Distribution law and formation mechanism of karst collapses in karst plains of Mashan county, Guangxi

Karst collapse disasters occur frequently and cause huge hazards in the karst dissolution plain of Guangxi. Research on the distribution law and formation mechanism of collapses is the basic premise for disaster early warning, prevention, and control. A total of 97 karst ground collapses have occurred in Xinshitun, Shifeng village, Guling town, Mashan county, Guangxi. The plane morphology of collapses is mostly approximately circular to elliptical, and the cross-sectional morphology is mostly funnel-shaped. The total area of collapse pits is 1,367 m², with a maximum of 254 m² and a minimum of 0.5 m². Ground collapses have damaged buildings, restricted traffic, and severely threatened the safety of nearly 500 people’s lives and property, resulting in direct economic exceeding 10 million yuan. In this paper, the Xinshitun karst collapse in Shifeng Village is taken as the research object. Through a comprehensive analysis of the natural conditions, including topography, geological structure, stratigraphic lithology, and meteorological conditions in the study area, along with the verification of geophysical prospecting and drilling methods, this study discusses the distribution law, influencing factors, and genetic mechanisms of karst collapses in the dissolution plain. Furthermore, it delves deeply into the genetic mechanisms of karst collapses in this area.
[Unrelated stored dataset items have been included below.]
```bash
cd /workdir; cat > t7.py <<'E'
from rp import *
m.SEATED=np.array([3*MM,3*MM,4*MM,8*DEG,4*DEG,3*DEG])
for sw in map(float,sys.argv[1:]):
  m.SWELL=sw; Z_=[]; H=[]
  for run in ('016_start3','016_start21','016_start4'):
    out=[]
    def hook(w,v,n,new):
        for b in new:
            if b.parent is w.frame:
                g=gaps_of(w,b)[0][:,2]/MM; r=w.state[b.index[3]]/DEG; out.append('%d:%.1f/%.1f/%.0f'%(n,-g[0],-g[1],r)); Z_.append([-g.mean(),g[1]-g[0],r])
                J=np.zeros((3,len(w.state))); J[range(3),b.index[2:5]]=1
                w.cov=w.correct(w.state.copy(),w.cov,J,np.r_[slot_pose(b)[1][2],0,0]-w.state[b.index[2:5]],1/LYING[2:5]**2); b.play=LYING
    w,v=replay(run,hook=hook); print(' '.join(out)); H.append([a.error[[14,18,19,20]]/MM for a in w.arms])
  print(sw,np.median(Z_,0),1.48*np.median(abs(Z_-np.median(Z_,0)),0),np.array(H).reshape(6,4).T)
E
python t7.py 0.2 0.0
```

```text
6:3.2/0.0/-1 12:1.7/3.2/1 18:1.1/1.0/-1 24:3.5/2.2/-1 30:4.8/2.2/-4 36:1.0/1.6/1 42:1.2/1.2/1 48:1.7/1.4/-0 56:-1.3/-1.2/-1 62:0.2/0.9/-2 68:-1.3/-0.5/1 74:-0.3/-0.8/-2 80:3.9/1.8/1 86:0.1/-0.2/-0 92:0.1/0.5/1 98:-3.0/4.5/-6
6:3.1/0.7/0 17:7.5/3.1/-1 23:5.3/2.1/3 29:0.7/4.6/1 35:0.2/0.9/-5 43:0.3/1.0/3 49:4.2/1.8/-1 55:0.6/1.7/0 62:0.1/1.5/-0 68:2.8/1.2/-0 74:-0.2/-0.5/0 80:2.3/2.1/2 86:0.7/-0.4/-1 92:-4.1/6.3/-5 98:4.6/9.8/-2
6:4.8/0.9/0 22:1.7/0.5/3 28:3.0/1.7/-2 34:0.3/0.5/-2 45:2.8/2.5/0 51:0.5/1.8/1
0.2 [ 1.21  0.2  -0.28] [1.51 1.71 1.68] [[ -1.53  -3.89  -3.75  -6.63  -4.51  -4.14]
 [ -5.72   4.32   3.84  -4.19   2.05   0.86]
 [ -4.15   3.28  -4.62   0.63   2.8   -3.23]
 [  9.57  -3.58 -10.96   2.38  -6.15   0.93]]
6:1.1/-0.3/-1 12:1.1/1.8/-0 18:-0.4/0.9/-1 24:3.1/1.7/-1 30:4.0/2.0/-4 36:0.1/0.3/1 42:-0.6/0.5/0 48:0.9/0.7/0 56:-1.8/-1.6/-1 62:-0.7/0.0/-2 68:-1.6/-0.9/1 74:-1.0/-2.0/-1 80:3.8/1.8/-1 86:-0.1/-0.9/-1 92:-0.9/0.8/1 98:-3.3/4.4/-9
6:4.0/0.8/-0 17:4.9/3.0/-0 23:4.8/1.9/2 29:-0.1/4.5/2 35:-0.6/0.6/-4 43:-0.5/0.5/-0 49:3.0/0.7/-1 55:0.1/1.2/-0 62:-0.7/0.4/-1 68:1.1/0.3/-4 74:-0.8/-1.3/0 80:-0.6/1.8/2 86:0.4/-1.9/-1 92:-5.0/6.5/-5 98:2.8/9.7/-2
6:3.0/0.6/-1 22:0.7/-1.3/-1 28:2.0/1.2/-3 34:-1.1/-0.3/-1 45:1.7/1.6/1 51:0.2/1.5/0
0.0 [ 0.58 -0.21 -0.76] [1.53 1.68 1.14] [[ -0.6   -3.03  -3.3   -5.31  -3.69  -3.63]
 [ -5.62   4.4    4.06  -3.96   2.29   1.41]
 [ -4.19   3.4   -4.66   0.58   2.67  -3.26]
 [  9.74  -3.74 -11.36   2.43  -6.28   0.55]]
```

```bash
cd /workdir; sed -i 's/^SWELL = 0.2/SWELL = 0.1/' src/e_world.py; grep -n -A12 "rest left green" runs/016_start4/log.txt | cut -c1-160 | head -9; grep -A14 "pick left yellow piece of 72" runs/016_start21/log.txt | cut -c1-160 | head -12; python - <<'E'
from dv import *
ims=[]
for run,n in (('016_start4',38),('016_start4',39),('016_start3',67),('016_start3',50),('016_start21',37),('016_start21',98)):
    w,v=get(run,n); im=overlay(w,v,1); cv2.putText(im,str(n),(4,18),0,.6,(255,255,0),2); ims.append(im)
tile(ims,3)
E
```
The distribution of collapses in this area indicates as follows,(1) Ground collapses are mainly distributed in areas with strong karst development in fault tectonic belts. Of these collapses, 46 occur 0–50 m away from the fault, representing 47.4%; 32 are located 50–100 m away from the fault, accounting for 33%; and 19 are situated more than 100 m away from the fault, comprising 19.6%. Notably, as the distance from the fault increases, the frequency of collapses decreases significantly. (2) Ground collapses are distributed in areas with moderate thickness of overburden layers. Most of these collapses are concentrated in the areas where the thicknesses of overburden layers range from 10 m to 20 m, totaling 73 incidents, accounting for 75.3% of the cases. In contrast, collapses occurring in overburden layers with thicknesses of 0–10 m and 20–30 m are less frequent, representing 18.5% and 6.2% of the total, respectively. (3) Ground collapses are distributed in the areas where there are significant fluctuations in groundwater levels. A rapid decline of groundwater level can cause the roof of a karst cave, which is originally supported by groundwater, to lose its supporting force, thus ultimately leading to a collapse.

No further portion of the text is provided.